The Tarantula Massive Binary Monitoring

III. Atmosphere analysis of double-lined spectroscopic systems^⋆

¹ Instituut voor Sterrenkunde, KU Leuven, Celestijnlaan 200D, Bus 2401, 3001 Leuven, Belgium
e-mail: laurent.mahy@kuleuven.be
² Departamento de Física, Universidade do Estado do Rio Grande do Norte, Mossoró, RN, Brazil
³ Departamento de Física, Universidade Federal do Rio Grande do Norte, UFRN, CP 1641, Natal, RN 59072-970, Brazil
⁴ Argelander-Institut für Astronomie der Universität Bonn, Auf dem Hügel 71, 53121 Bonn, Germany
⁵ Astronomical Institute Anton Pannekoek, Amsterdam University, Science Park 904, 1098 XH Amsterdam, The Netherlands
⁶ Center for Astrophysics, Harvard & Smithsonian, 60 Garden Street, Cambridge, MA 02138, USA
⁷ UK Astronomy Technology Centre, Royal Observatory Edinburgh, Blackford Hill, Edinburgh EH9 3HJ, UK
⁸ Département de Physique, Université de Montréal, and Centre de Recherche en Astrophysique de Québec, CP 6128, Succ. C-V, Montréal, QC H3C 3J7, Canada
⁹ Zentrum für Astronomie der Universität Heidelberg, Astronomisches Rechen-Institut, Mönchhofstr. 12-14, 69120 Heidelberg, Germany
¹⁰ Heidelberger Institut für Theoretische Studien, Schloss-Wolfsbrunnenweg 35, 69118 Heidelberg, Germany
¹¹ Departamento de Física y Astronomía, Universidad de La Serena, Av. Cisternas 1200 Norte, La Serena, Chile
¹² School of Physical Sciences, The Open University, Walton Hall, Milton Keynes MK7 6AA, UK
¹³ Dept. of Physics and Astronomy, University of Sheffield, Hounsfield Road, Sheffield S3 7RH, UK
¹⁴ Instituto de Astrofísica de Canarias, 38205 La Laguna, Tenerife, Spain
¹⁵ ESA, European Space Astronomy Centre, Apdo. de Correos 78, 28691 Villanueva de la Cañada, Madrid, Spain
¹⁶ IAASARS, National Observatory of Athens, 15326 Penteli, Greece
¹⁷ Armagh Observatory, College Hill, Armagh BT61 9DG, UK

Received: 21 June 2019
Accepted: 3 December 2019

Abstract

Context. Accurate stellar parameters of individual objects in binary systems are essential to constrain the effects of binarity on stellar evolution. These parameters serve as a prerequisite to probing existing and future theoretical evolutionary models.

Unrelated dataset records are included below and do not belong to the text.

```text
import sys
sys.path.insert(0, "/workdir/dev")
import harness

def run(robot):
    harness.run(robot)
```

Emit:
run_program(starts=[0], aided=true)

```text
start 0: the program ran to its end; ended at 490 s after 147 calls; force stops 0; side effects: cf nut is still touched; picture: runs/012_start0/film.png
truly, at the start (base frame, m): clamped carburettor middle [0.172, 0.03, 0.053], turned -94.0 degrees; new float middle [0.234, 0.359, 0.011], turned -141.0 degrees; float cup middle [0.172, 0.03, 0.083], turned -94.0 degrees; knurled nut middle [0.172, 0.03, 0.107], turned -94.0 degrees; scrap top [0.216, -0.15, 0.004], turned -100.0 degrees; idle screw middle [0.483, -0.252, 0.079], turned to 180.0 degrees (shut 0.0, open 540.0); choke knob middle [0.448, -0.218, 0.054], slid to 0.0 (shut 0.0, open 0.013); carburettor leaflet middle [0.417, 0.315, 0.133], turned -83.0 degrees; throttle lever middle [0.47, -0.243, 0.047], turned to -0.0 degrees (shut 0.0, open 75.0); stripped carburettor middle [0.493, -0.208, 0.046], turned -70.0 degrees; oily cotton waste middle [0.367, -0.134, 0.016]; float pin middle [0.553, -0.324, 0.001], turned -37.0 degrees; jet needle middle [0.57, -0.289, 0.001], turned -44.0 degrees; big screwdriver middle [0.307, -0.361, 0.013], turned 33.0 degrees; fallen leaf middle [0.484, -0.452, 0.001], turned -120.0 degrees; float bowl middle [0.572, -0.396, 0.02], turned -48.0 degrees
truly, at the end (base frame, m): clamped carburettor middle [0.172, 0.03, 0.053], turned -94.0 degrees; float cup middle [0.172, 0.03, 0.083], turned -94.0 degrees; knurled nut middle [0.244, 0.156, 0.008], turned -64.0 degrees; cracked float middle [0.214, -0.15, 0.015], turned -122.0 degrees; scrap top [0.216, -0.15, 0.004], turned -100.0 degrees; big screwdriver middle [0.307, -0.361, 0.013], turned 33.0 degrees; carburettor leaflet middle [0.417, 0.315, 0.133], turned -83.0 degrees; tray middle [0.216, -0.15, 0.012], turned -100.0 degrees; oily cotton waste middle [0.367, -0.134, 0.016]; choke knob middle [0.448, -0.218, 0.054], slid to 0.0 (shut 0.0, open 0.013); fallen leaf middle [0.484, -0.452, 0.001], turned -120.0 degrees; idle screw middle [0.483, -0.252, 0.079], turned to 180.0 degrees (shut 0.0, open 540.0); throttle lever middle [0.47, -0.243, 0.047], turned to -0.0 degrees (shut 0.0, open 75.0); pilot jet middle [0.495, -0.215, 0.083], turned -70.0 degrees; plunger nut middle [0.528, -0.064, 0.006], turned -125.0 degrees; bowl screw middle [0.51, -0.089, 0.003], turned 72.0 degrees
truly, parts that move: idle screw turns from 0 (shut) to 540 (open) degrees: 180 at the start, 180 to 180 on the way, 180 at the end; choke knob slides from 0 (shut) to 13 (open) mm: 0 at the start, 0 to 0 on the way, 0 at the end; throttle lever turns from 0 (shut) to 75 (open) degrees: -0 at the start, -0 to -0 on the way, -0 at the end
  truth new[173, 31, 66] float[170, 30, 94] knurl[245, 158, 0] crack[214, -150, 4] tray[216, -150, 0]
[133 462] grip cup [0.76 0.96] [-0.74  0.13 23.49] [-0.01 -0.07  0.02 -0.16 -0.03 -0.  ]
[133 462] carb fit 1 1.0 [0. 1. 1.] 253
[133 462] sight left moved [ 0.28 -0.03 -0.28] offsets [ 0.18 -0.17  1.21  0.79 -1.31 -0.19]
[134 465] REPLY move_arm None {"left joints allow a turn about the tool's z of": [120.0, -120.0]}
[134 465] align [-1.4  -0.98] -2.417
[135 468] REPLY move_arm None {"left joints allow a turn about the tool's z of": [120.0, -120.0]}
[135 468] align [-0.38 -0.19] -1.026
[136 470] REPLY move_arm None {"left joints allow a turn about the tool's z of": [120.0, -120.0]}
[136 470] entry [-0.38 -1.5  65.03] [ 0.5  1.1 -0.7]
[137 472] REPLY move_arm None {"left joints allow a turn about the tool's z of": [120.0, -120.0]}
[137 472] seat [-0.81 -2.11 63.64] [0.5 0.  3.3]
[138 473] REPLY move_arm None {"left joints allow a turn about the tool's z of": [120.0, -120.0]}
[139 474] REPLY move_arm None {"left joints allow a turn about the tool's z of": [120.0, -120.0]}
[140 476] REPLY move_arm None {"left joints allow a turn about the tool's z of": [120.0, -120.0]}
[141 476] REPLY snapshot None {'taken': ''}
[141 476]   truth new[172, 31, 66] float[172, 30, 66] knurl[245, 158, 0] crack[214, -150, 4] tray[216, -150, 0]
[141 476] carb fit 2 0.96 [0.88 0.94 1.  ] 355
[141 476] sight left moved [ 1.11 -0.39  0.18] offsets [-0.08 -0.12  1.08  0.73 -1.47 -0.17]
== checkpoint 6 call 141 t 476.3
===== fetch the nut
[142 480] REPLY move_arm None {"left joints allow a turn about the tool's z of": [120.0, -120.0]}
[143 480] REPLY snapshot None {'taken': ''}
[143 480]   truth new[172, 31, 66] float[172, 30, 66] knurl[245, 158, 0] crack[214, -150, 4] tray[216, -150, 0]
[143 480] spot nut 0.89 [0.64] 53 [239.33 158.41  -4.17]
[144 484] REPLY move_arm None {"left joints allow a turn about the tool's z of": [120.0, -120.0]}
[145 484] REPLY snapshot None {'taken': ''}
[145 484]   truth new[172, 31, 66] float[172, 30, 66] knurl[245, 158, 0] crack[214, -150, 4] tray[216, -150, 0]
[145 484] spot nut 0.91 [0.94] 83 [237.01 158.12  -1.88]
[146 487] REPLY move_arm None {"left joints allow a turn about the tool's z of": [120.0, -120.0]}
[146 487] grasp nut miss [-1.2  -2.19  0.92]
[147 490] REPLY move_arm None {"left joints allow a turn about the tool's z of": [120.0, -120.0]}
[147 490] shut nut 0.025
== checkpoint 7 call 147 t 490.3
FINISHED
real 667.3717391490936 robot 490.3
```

Aims. We aim to derive the atmospheric parameters of the 31 double-lined spectroscopic binaries in the Tarantula Massive Binary Monitoring sample. This sample, composed of detached, semi-detached and contact systems with at least one of the components classified as an O-type star, is an excellent test-bed to study how binarity can impact our knowledge of the evolution of massive stars.

Methods. In the present paper, 32 epochs of FLAMES/GIRAFFE spectra are analysed by using spectral disentangling to construct the individual spectra of 62 components. We then apply the CMFGEN atmosphere code to determine their stellar parameters and their helium, carbon, and nitrogen surface abundances.

Results. Among the 31 systems that we study in the present paper, we identify between 48 and 77% of them as detached, likely pre-interacting systems, 16% as semi-detached systems, and between 5 and 35% as systems in or close to contact phase. Based on the properties of their components, we show that the effects of tides on chemical mixing are limited. Components on longer-period orbits show higher nitrogen enrichment at their surface than those on shorter-period orbits, in contrast to expectations of rotational or tidal mixing, implying that other mechanisms play a role in this process. For semi-detached systems, components that fill their Roche lobe are mass donors. They exhibit higher nitrogen content at their surface and rotate more slowly than their companions. By accreting new material, their companions spin faster and are likely rejuvenated. Their locations in the N − v sin i diagram tend to show that binary products are good candidates to populate the two groups of stars (slowly rotating, nitrogen-enriched objects and rapidly rotating non-enriched objects) that cannot be reproduced through single-star population synthesis. Finally, we find no peculiar surface abundances for the components in (over-)contact systems, as has been suggested by evolutionary models for tidal mixing.

Conclusions. This sample, consisting of 31 massive binary systems, is the largest sample of binaries composed of at least one O-type star to be studied in such a homogeneous way by applying spectral disentangling and atmosphere modelling. The study of these objects gives us strong observational constraints to test theoretical binary evolutionary tracks.